P: ¿En ese contexto, qué perfil da a los personajes principales?
A.H.L.: Muchas veces se ve a Rigoletto como un padre opresor, obcecado en no permitir que su hija salga, pero la verdad es que en la primera oportunidad que ella tiene obedece a su propio albedrío, en este sentido Gilda es un poco adelantada a su tiempo. Su madre amó al hombre deforme al que nadie le gustaba: ¿era una forma de perversión o qué? No conocemos esa historia, pero sabemos que fue contra lo que la sociedad marcaba. El personaje del Duca es muy interesante para mí: es un cínico, una criatura que hace mal sin saber, una especie de Dorian Gray de una época anterior, con la diferencia de que no tiene un retrato. Volviendo a Rigoletto, no pienso que sea un villano: es una víctima de la naturaleza y la sociedad, y de su carácter diferente.
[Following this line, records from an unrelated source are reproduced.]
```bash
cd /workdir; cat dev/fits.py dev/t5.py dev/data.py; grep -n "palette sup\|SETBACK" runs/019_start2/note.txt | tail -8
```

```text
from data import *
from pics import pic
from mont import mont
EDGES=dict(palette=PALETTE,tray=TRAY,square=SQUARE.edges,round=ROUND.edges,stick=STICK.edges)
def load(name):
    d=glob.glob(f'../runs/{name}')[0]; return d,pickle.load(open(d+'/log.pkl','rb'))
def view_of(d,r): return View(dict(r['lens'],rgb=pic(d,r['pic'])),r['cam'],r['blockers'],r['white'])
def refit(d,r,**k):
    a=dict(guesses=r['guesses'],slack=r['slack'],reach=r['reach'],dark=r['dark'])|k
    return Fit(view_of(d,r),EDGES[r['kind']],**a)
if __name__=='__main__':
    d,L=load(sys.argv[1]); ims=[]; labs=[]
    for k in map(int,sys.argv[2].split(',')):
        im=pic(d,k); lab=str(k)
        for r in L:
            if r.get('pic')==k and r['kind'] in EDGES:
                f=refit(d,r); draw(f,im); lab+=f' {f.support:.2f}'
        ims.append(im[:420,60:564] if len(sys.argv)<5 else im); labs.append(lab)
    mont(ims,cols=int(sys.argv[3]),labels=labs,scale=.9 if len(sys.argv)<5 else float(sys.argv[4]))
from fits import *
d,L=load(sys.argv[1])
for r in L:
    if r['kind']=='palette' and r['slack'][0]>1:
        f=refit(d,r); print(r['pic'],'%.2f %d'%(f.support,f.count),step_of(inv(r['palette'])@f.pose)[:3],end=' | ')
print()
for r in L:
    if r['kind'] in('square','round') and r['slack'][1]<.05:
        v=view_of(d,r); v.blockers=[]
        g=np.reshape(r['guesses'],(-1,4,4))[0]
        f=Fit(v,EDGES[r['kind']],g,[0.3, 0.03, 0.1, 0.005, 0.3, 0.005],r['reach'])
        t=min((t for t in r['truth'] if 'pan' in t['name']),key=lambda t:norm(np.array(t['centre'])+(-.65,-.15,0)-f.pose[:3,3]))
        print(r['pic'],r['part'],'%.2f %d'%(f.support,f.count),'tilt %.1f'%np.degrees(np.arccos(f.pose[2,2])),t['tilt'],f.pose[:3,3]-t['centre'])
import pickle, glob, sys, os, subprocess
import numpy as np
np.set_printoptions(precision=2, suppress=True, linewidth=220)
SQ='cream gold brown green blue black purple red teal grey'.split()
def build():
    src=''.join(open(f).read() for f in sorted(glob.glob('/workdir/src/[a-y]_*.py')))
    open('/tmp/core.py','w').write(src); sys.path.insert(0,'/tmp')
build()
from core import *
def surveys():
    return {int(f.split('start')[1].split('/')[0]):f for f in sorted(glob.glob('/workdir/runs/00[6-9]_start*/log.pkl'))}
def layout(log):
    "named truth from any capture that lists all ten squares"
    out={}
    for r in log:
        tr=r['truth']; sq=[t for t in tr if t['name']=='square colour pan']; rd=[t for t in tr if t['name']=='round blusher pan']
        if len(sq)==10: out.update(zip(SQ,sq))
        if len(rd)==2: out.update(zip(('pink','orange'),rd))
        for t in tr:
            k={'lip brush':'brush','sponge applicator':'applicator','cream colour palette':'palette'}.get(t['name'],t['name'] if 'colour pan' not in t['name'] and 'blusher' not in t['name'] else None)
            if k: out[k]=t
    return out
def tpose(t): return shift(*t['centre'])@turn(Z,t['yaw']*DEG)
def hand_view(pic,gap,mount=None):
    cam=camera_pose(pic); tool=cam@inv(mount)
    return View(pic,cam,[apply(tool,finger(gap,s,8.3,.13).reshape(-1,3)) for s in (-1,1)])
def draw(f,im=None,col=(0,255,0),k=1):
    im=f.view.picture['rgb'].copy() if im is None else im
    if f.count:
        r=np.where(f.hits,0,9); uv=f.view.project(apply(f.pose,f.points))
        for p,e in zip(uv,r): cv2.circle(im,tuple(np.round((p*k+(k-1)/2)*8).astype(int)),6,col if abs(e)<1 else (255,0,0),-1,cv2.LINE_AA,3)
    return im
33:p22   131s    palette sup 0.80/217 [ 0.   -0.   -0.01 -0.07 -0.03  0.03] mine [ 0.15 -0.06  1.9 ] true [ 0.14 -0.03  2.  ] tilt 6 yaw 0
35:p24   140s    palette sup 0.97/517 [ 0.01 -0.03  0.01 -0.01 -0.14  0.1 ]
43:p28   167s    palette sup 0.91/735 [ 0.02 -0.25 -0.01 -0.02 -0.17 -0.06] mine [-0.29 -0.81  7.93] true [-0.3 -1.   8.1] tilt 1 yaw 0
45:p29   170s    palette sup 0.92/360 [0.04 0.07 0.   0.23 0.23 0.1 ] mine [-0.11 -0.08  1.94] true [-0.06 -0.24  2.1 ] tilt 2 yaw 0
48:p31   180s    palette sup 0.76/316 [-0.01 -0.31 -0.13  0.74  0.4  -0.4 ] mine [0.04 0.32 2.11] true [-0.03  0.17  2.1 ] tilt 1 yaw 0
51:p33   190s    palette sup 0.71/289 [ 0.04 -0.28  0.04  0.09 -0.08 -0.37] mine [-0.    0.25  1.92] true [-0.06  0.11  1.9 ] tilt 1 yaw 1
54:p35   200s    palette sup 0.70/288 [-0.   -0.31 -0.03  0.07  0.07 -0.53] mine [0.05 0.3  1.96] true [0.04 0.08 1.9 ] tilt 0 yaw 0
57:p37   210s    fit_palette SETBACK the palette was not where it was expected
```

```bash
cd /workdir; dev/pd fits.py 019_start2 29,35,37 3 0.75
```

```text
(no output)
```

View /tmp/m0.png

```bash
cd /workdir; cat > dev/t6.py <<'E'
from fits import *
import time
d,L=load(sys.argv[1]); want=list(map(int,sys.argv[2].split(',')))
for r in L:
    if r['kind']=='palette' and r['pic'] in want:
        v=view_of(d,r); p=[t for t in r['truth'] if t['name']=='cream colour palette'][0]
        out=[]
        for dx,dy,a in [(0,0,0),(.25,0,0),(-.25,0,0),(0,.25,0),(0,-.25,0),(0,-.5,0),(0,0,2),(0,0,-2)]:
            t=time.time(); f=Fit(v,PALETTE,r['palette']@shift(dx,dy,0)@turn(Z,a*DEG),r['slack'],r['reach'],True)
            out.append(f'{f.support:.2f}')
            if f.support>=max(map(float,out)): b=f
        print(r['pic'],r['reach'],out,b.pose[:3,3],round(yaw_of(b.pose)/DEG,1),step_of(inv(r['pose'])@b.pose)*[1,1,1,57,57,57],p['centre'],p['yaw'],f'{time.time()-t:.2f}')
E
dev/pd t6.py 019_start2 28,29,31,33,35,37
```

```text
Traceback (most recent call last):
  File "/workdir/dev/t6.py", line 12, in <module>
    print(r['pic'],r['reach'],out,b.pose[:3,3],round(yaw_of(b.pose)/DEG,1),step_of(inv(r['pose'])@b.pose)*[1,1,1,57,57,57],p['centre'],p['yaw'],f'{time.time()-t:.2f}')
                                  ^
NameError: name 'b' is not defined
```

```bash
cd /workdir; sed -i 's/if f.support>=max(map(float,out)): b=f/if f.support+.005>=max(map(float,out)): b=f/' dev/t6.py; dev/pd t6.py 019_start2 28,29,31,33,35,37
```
Es un padre amoroso, pero que cuida lo único que tiene, y piensa: «Por qué el Duca tiene derecho de hacer lo que quiere y yo no», lo corroe ese sentimiento. El tema de aceptar al otro es inmortal, y hoy en día tiene una gran vigencia.
P.: ¿El régisseur debe ser un intérprete o un creador?
A.H.L.: Es un canal de comunicación. Somos intérpretes, sí, y la interpretación es una forma de creación. Y si yo me emociono y lloro en el final de «Rigoletto» o «La Walkiria», quiero que el público también se emocione y llore. No puedo llegar y dar una explicación académica y filosófica limitada, pero con una puesta en escena sí se puede alcanzar esa meta. Por eso el arte es esencial, y como decía Chaliapin, puede pasar por períodos de decadencia pero es inmortal, y es sobre todo un acto de entrega. Lo que hago puede funcionar, pero es mi emoción y mi idea, y a la noche me duermo con la tranquilidad de haber hecho todo lo que pude.